Board :Chronicles of the Winds
Author :Zenath
Subject :A Passing
Date :12/12
I always thought my father as an unshakable old, gnarled oak whose voice held the weight of storms and whose silence was even heavier. His father had taught him everything: how to follow orders, how to hold a sword, how to watch the enemies moves so you could counter it, and how to store the best supplies.

But even oaks eventually fall.

It happened during the first day of summer. My father had gone into the woods alone to set a few traps for rabbits as he always did. When he did not return at nightfall, my mother set out with a lantern and a sinking feel. She found him by an old pebbled path, slumped over an old leaning birch tree where they had once carved their names. His breath was shallow. His skin, pale. He would not respond to her.

A heart gives no warning when it finally goes out.

My mother knelt beside him, just as the stars blinked in the sky. She held his hand, cold and rough with decades of sword work and military practices. She told me she looked him - no words, just the kind of look that carries everything you are feeling. He was gone. Like a wind blowing through the trees, never to return again.

She stayed there until dawn. She could not move his body. She covered his body with her cape and sought me out in Buya. She eventually found me working on projects in the palace and had me hurry along to help with my father.

On the way, she told me that he had passed and she could not give him the proper burial yet, let alone get him back to the village of Tok-Do. As we swiftly moved through the forest, I noticed that the birds were still singing, the trees still creaking in the breeze, and the nearby river could still be heard gurgling right along. The world continued, even though my heart was breaking.

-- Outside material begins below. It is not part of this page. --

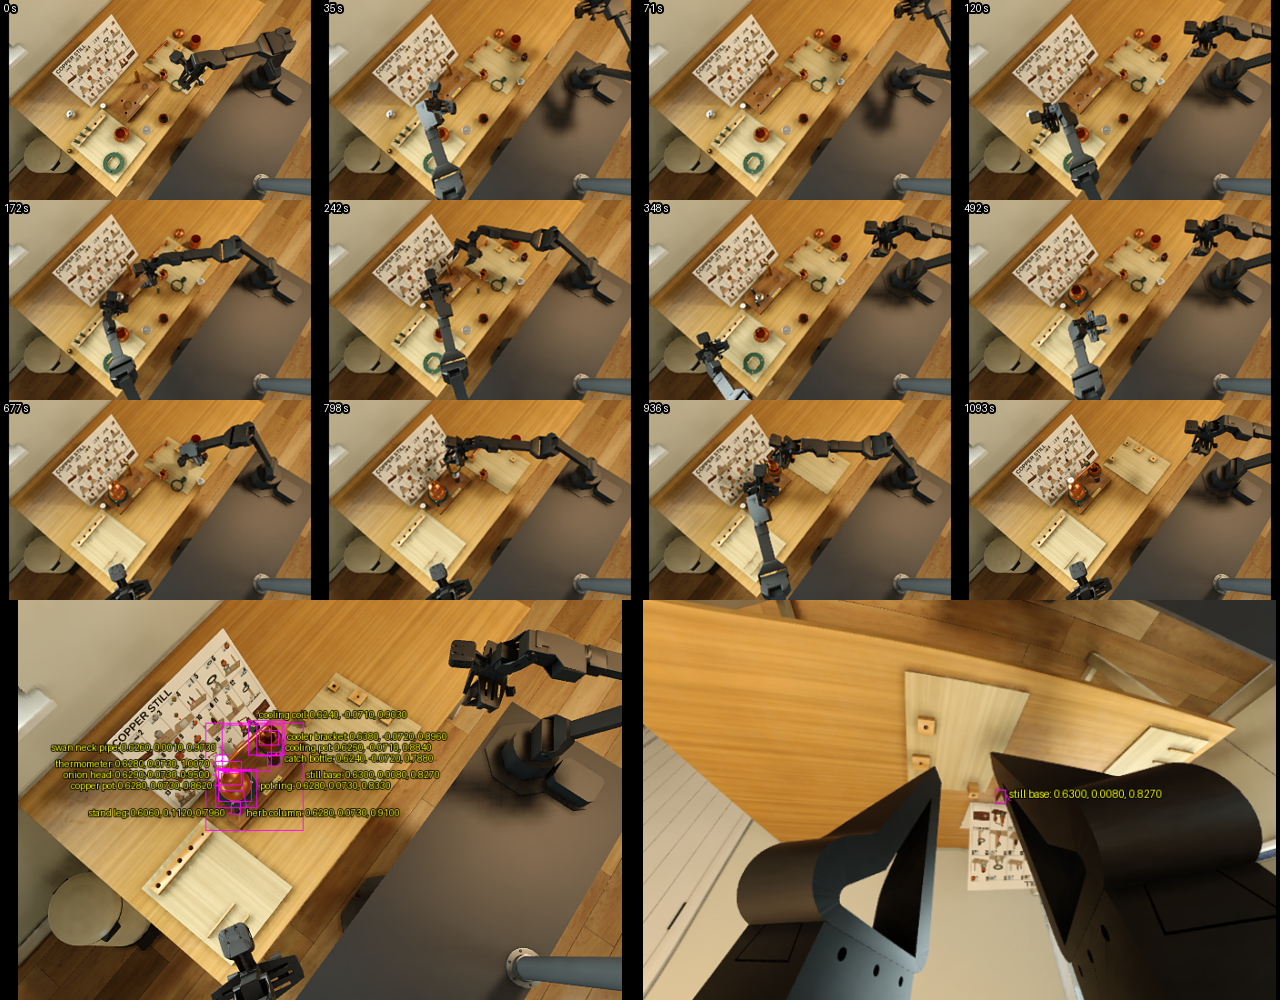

We eventually approached his cloaked body. I wiped away a tear and quickly got to work. I knew that we could not bring him back to the village without defiling his body - he had always told us that a dead body should not handled by us. That was the work of the shaman. I could not, however, leave him in this condition. Even though he disagreed with me becoming a druid, I knew that he would accept my actions.

I quickly dug a pit that would fit his body. I gathered moss from the nearby trees and lined the pit with it. I whispered a prayer to the Dagda, encouraging him to accept my father into the winds. I passed my mother the cloak that was draped over my body and gently picked him up. As I did I heard

"He returns to the earth. As all things do and will. Remember this but do not forget to grow."

It was not necessarily a voice, but I knew it came from the forest. Or the Dagda. Or my inner self. I lowered my father into the grave. And gently tossed the dirt back into it.

In the following weeks, I would return daily to the grave and slowly built up a small collection of stones on the grave. I would listen. To my emotions. To the trees. To whatever I could.

And here I learned that death is not a punishment. It is a movement. A part of life. A gift back to the earth. My father is now in the roots - of the earth, of me, of the trees around where he lay.

"My father didn't leave. He just changed shape. The forest holds him now. And so do I."